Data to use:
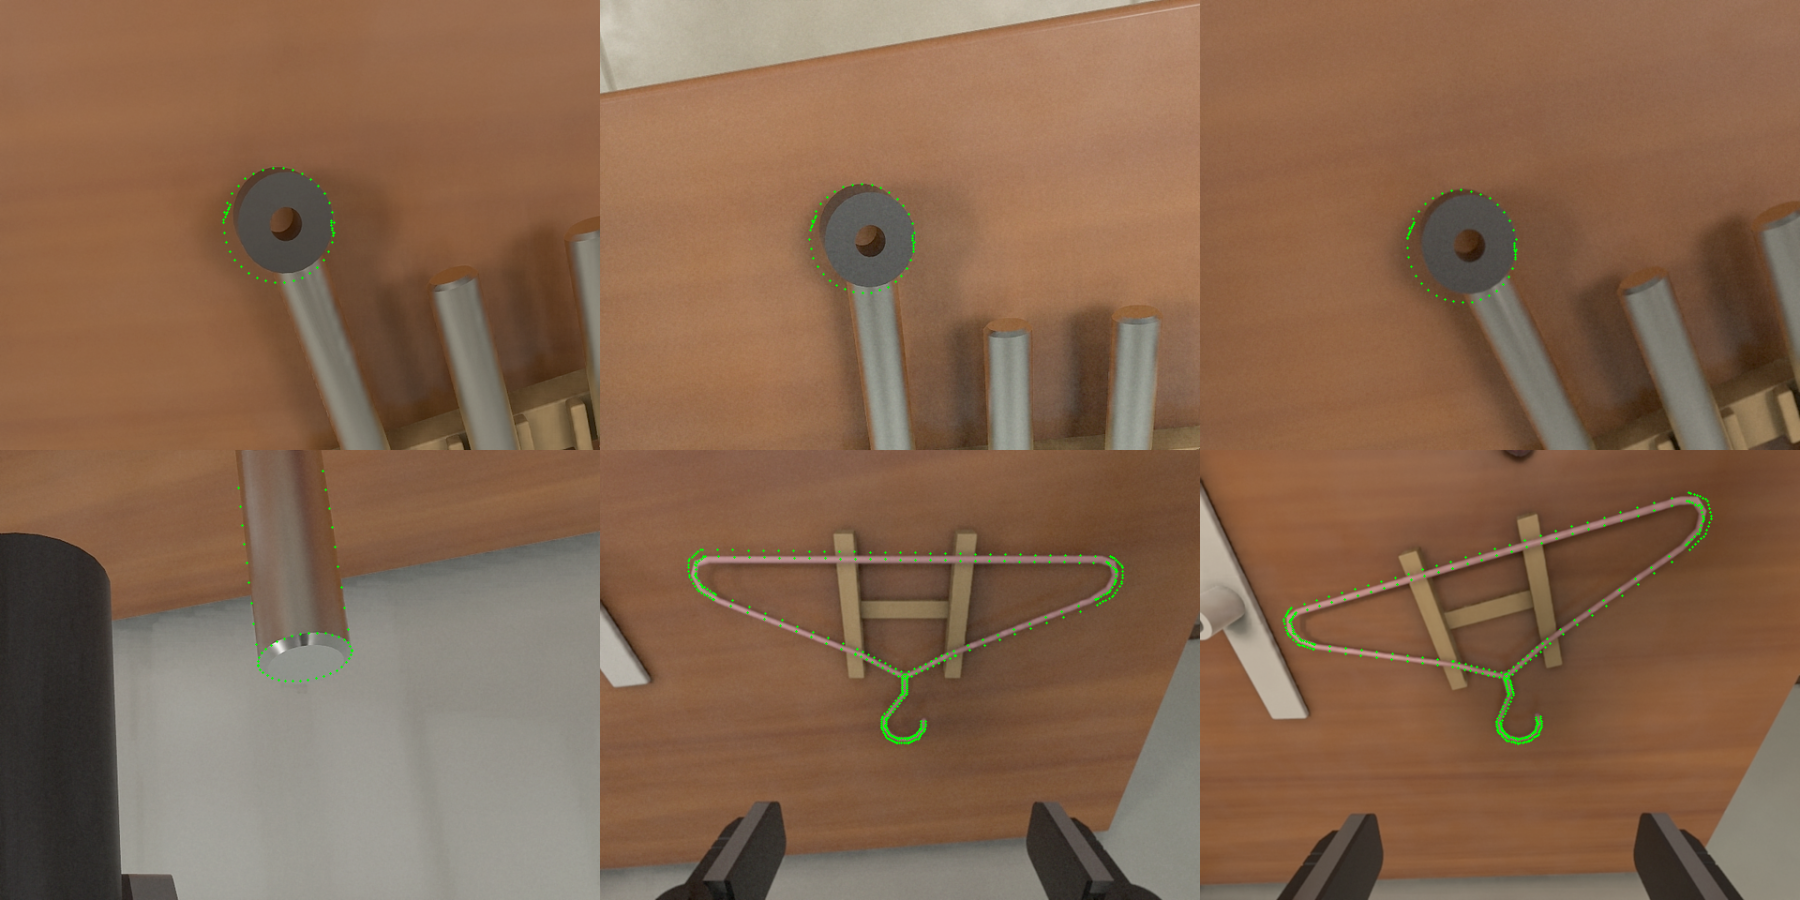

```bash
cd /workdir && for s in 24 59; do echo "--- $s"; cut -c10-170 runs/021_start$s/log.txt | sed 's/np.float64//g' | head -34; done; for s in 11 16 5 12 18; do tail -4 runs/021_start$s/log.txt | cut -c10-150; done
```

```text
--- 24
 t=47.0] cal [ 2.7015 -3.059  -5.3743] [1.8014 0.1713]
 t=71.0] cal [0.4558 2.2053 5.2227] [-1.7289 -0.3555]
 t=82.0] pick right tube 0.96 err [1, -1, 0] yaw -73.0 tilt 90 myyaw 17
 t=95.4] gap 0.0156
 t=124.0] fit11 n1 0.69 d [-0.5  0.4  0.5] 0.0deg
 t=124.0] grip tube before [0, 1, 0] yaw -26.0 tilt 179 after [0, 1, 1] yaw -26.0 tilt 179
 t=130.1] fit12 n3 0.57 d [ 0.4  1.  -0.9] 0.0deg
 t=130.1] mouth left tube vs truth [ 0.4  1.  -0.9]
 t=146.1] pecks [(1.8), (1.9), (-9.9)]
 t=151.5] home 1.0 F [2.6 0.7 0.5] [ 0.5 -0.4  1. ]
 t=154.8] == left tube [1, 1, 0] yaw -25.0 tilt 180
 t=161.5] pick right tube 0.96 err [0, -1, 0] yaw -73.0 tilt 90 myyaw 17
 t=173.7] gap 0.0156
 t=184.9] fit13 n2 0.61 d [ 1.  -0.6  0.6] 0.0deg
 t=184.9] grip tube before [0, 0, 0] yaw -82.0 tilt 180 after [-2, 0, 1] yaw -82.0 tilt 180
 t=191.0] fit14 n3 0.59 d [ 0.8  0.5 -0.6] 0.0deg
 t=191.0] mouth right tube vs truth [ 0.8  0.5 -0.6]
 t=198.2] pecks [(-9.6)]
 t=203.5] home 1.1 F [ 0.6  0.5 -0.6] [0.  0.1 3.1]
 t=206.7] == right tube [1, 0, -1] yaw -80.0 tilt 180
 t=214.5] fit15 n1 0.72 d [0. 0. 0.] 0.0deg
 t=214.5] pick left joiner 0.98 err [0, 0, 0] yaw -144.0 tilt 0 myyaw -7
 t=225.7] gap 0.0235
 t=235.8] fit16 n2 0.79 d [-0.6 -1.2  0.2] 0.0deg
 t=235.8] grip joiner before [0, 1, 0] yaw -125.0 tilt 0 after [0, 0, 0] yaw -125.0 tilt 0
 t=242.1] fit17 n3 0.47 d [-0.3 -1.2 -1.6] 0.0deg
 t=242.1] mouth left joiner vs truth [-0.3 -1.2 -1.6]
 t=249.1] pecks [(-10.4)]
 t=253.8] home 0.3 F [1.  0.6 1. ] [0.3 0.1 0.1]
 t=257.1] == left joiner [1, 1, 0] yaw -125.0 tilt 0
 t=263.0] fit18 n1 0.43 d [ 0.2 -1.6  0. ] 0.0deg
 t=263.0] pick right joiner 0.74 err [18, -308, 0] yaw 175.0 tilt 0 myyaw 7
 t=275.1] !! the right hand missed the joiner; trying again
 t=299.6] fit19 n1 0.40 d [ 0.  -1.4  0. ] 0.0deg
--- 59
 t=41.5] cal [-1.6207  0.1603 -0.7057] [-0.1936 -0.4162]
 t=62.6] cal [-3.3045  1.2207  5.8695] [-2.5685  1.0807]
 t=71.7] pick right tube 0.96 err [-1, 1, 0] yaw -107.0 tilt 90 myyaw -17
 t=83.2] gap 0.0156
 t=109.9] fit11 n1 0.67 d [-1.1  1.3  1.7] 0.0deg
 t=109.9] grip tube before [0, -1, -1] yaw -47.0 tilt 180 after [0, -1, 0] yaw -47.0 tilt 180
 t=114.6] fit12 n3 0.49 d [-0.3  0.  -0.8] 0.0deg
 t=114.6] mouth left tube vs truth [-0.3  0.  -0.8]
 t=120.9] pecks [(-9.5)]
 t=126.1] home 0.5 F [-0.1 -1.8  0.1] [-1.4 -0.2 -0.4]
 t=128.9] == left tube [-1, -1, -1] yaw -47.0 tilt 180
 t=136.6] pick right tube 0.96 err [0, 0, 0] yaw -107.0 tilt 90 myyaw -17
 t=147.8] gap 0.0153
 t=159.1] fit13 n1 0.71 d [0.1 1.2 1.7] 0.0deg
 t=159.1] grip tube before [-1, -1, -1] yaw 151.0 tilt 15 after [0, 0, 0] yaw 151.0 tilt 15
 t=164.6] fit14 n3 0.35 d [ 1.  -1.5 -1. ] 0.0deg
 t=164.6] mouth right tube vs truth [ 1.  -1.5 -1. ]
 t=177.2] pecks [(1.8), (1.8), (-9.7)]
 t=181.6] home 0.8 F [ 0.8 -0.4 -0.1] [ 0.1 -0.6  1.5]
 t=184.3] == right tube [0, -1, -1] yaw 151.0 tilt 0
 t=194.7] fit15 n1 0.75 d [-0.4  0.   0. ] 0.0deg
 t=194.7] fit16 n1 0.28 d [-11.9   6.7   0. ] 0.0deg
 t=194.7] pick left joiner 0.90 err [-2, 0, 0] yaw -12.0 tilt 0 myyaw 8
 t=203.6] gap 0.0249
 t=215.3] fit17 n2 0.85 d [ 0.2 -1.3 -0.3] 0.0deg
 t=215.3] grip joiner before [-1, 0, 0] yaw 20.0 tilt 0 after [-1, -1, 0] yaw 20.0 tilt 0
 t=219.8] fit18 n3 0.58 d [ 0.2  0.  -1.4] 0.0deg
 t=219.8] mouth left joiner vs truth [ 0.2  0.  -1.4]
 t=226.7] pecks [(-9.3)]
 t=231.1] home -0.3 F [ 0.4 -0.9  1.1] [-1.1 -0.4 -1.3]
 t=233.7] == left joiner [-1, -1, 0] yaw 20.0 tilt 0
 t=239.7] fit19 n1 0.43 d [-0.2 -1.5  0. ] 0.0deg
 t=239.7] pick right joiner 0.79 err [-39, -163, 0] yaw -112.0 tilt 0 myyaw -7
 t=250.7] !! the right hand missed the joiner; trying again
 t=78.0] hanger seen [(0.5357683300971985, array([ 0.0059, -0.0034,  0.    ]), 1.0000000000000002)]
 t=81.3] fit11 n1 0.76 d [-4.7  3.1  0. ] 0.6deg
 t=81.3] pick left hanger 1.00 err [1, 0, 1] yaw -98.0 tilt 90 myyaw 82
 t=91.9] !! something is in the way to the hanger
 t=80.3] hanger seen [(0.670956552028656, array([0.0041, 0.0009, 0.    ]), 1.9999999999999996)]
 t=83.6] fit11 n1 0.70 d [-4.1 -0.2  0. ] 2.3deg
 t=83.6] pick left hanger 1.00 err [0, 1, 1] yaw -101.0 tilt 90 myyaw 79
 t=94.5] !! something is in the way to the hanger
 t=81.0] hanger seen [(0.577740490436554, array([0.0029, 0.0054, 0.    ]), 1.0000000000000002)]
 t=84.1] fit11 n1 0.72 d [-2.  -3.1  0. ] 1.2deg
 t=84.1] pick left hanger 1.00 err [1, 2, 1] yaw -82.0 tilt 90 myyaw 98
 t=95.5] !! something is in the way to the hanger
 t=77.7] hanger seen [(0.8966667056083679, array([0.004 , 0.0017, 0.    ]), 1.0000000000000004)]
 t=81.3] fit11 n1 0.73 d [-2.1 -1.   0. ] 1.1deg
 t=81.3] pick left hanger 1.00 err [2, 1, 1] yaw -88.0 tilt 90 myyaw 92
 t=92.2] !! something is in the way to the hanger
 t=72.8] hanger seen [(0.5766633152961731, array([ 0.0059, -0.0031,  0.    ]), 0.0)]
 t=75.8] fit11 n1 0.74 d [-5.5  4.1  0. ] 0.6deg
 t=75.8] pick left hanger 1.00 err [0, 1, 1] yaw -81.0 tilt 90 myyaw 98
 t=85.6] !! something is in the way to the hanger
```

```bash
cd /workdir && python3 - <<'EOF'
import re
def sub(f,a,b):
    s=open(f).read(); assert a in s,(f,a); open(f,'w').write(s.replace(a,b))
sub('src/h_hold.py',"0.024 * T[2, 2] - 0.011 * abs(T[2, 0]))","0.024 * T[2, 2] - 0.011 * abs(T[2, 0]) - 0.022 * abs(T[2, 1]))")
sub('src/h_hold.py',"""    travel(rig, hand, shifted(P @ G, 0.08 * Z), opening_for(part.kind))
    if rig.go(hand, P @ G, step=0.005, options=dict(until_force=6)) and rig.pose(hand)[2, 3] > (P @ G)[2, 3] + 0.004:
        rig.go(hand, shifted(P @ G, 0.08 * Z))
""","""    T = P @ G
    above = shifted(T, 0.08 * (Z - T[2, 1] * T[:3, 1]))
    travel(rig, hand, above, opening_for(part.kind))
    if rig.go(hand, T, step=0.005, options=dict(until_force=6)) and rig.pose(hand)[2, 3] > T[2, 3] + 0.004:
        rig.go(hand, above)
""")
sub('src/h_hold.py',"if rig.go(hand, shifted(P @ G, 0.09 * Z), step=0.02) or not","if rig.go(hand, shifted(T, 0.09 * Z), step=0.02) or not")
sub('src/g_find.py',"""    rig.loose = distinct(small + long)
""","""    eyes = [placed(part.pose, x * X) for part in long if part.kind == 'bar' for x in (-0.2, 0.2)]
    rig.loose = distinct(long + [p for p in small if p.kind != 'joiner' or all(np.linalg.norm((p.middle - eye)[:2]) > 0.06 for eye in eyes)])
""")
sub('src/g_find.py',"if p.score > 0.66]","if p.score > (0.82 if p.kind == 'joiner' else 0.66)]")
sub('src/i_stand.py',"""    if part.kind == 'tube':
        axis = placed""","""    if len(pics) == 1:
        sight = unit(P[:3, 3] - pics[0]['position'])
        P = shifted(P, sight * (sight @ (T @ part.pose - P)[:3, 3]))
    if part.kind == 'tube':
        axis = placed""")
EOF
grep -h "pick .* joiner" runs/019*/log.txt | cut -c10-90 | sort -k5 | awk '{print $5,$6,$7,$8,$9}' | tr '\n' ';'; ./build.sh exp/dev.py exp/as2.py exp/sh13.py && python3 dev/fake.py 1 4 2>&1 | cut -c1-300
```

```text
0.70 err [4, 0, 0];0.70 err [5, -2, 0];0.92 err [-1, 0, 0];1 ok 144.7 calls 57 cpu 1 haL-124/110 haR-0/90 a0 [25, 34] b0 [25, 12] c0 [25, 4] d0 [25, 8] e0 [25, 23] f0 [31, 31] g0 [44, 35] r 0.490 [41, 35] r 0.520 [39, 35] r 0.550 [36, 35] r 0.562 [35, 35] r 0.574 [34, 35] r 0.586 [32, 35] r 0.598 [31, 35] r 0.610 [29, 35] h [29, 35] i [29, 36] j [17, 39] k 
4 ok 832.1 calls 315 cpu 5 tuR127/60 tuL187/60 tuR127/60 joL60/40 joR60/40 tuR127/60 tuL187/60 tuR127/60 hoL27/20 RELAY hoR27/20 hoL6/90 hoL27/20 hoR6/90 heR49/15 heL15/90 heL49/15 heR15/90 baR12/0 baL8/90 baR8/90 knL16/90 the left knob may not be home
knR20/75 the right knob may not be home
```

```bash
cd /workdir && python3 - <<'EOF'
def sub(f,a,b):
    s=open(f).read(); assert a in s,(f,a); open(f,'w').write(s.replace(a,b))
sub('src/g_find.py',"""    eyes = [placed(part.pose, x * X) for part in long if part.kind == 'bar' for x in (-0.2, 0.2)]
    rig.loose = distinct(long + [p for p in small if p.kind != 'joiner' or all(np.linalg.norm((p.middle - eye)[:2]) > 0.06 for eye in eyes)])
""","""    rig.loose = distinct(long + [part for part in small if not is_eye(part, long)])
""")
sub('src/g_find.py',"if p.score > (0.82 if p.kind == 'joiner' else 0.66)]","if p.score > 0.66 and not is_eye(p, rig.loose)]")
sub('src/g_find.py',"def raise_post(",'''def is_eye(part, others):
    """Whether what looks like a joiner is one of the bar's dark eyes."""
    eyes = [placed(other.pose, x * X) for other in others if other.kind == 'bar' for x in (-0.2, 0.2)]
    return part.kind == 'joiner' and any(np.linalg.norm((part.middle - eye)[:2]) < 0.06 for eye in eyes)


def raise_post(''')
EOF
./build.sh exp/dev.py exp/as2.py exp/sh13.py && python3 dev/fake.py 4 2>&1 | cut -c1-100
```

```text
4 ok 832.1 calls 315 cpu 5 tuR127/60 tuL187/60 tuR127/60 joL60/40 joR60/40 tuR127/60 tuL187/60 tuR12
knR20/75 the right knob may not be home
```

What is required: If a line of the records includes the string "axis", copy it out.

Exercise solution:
        axis = placed""","""    if len(pics) == 1:
        axis = placed""")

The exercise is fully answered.